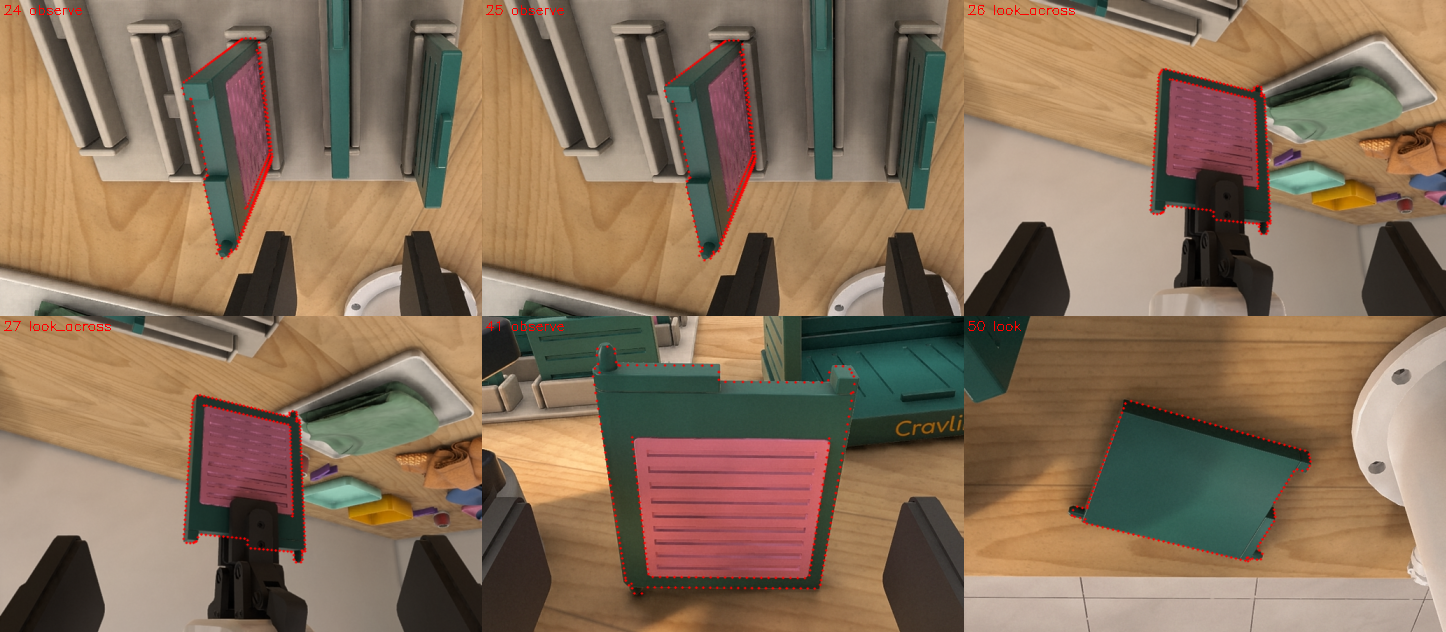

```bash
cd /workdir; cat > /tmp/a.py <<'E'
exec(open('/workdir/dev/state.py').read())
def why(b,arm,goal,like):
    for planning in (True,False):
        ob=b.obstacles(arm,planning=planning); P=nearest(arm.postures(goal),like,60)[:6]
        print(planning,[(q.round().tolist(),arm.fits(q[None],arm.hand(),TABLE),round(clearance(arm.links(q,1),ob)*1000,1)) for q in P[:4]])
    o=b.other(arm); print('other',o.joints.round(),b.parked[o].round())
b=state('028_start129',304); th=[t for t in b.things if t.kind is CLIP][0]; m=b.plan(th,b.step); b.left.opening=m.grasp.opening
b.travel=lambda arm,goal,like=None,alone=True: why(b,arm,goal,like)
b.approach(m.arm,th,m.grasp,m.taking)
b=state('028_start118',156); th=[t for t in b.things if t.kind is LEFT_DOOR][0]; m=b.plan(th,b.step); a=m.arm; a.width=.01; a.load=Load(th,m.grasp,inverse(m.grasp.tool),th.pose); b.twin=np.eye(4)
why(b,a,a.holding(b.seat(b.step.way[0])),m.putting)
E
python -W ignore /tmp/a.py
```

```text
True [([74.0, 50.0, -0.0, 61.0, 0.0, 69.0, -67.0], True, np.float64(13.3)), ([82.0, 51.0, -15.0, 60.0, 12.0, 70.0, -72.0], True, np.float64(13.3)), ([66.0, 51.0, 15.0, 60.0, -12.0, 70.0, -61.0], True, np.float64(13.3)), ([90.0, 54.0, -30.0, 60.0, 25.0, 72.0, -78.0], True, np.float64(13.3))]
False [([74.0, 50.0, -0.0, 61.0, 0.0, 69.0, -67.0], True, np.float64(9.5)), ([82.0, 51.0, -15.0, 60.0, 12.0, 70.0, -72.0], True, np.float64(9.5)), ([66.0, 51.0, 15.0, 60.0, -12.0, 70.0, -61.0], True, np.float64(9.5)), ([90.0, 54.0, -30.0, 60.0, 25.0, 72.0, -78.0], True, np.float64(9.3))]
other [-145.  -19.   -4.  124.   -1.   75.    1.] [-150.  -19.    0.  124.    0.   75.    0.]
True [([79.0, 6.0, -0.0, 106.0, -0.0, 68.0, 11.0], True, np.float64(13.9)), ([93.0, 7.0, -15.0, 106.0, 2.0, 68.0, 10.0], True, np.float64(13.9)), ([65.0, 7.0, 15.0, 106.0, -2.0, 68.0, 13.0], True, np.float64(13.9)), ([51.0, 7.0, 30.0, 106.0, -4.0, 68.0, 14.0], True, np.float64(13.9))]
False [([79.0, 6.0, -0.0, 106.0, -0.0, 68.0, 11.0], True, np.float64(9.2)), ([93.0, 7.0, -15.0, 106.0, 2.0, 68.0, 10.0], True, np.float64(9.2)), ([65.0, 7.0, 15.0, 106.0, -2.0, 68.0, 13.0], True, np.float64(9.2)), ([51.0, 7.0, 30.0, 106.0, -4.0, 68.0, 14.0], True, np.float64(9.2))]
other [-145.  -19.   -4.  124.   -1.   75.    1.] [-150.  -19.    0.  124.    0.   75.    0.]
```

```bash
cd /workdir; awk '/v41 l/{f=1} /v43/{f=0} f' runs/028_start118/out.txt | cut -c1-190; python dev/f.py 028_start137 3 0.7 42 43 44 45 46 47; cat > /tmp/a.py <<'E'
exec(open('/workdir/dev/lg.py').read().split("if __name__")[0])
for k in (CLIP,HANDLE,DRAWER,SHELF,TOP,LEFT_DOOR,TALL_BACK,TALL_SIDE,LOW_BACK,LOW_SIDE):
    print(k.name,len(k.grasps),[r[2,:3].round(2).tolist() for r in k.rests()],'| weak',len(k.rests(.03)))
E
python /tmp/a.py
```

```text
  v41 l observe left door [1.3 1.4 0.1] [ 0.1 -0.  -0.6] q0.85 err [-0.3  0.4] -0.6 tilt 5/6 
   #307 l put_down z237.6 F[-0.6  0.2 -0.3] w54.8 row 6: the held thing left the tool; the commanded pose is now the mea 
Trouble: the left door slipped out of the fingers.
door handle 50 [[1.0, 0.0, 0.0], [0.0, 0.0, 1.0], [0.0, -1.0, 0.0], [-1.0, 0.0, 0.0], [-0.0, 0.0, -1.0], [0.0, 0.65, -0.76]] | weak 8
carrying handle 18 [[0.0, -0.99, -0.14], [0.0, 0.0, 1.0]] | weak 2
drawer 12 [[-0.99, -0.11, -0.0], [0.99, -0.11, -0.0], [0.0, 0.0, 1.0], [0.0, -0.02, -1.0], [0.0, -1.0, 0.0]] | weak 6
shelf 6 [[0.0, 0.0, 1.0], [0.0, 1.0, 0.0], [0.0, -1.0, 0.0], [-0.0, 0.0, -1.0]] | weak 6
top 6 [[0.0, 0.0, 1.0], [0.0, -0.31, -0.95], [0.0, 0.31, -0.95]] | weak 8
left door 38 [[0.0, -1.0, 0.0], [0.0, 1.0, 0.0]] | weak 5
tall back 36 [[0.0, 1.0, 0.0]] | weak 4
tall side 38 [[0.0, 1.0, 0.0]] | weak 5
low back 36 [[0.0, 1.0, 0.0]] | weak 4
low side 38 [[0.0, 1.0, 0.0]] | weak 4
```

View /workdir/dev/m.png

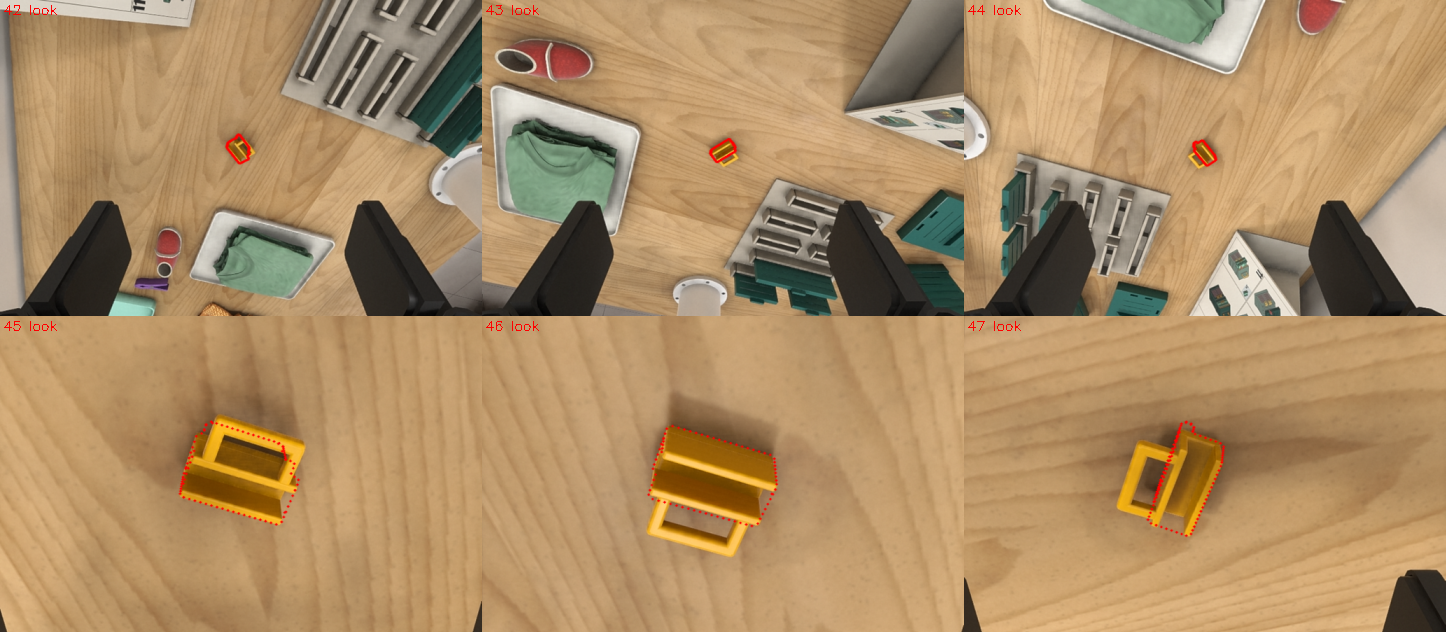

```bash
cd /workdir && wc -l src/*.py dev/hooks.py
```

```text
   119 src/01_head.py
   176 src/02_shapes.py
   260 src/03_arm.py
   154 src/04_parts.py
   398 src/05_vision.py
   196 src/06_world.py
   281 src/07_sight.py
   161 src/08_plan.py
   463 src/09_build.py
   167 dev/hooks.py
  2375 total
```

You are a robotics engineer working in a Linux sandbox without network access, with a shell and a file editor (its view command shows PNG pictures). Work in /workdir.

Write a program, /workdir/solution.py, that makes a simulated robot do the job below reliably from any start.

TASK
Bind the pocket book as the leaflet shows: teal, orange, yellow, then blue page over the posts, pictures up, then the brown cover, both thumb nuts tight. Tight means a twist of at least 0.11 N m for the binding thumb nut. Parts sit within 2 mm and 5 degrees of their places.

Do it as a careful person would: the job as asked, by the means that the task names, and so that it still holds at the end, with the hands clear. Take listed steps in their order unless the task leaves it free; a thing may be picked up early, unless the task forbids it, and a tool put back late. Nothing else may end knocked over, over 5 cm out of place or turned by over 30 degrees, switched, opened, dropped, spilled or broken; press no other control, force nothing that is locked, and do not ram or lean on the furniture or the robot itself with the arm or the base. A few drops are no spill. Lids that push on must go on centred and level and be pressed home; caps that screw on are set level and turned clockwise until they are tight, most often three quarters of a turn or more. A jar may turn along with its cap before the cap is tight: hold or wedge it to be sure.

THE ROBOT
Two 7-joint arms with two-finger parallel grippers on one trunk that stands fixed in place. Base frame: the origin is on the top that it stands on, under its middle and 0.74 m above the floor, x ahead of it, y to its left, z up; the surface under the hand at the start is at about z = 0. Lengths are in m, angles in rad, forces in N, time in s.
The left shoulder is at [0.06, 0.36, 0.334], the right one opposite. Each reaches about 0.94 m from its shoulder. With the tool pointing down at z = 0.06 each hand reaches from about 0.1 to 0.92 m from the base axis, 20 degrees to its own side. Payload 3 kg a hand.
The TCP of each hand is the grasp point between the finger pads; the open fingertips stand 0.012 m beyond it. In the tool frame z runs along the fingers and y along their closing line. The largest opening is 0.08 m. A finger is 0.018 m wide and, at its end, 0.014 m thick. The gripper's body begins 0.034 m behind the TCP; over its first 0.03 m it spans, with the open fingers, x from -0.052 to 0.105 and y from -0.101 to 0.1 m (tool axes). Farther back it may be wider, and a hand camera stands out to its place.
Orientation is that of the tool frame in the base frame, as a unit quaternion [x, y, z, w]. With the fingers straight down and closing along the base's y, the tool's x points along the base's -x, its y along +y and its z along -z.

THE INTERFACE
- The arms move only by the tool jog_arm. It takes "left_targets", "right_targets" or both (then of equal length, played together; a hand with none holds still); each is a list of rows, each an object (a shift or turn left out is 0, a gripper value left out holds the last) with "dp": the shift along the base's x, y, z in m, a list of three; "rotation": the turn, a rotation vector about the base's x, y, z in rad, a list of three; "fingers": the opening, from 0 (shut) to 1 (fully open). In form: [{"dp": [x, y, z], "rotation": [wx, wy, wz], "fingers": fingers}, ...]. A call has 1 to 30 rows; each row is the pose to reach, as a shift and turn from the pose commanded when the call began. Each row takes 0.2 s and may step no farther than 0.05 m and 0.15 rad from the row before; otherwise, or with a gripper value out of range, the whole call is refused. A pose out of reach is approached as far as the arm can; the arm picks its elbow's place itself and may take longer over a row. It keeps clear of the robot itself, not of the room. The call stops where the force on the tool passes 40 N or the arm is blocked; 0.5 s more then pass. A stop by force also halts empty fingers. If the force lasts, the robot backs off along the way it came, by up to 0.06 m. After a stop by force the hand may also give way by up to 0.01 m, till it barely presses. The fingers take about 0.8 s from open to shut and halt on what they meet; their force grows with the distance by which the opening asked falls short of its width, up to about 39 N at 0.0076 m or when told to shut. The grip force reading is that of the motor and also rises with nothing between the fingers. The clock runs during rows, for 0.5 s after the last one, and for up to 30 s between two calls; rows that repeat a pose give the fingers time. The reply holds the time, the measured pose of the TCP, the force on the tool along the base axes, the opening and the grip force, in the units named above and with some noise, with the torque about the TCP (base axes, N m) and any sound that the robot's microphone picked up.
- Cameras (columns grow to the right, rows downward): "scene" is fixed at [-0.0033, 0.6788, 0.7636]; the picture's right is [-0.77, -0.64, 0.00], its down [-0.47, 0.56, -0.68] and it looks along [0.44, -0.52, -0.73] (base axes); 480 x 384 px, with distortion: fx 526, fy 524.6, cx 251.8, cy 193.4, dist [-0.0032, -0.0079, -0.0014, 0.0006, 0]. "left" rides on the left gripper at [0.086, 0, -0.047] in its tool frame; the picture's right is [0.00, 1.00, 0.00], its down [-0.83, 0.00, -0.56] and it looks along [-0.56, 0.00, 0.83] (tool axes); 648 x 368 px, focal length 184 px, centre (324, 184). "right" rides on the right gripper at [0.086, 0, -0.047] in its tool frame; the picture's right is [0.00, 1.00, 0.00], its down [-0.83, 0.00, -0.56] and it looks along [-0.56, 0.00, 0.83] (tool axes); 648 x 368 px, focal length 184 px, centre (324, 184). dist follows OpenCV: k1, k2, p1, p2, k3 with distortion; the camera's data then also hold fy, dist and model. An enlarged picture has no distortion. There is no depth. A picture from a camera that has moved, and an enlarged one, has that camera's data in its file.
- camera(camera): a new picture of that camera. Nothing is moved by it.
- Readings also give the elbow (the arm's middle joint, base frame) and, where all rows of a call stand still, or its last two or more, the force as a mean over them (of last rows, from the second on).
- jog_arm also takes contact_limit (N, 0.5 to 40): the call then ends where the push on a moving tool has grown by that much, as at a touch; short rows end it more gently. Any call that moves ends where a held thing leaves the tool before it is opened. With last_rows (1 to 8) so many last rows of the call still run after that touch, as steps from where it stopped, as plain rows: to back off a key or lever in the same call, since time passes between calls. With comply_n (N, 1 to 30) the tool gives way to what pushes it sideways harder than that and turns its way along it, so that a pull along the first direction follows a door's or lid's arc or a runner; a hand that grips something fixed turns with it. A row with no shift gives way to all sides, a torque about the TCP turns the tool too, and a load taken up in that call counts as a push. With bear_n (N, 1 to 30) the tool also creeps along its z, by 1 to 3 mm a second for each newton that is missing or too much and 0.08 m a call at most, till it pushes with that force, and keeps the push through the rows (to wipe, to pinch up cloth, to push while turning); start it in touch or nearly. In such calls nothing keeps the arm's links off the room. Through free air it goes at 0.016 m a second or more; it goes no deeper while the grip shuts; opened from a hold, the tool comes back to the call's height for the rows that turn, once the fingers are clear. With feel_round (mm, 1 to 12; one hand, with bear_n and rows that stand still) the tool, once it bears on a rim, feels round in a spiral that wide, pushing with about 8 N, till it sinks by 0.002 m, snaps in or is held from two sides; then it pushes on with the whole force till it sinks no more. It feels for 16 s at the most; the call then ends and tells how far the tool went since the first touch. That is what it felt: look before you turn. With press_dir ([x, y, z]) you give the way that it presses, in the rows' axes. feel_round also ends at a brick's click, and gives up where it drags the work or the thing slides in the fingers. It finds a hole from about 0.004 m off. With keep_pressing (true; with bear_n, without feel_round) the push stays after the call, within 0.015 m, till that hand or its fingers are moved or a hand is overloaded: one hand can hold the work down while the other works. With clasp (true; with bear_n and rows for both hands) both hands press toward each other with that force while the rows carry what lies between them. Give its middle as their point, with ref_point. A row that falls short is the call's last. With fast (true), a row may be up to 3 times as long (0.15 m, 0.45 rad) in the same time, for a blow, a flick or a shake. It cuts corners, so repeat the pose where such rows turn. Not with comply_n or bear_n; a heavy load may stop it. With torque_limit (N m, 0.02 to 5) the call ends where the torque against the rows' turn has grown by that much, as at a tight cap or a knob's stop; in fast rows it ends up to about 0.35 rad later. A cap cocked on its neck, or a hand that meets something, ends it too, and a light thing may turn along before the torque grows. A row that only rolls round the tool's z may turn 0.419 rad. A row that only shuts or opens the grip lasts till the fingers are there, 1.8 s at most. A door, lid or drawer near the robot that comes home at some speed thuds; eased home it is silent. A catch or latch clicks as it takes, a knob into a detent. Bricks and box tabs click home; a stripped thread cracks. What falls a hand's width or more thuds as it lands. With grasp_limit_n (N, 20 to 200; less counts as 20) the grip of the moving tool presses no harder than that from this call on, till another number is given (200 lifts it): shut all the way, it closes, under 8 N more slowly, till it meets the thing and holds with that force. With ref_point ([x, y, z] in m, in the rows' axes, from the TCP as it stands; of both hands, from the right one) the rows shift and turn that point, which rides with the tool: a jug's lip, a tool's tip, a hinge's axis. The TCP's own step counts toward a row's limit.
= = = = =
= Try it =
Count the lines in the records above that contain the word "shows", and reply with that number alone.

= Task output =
2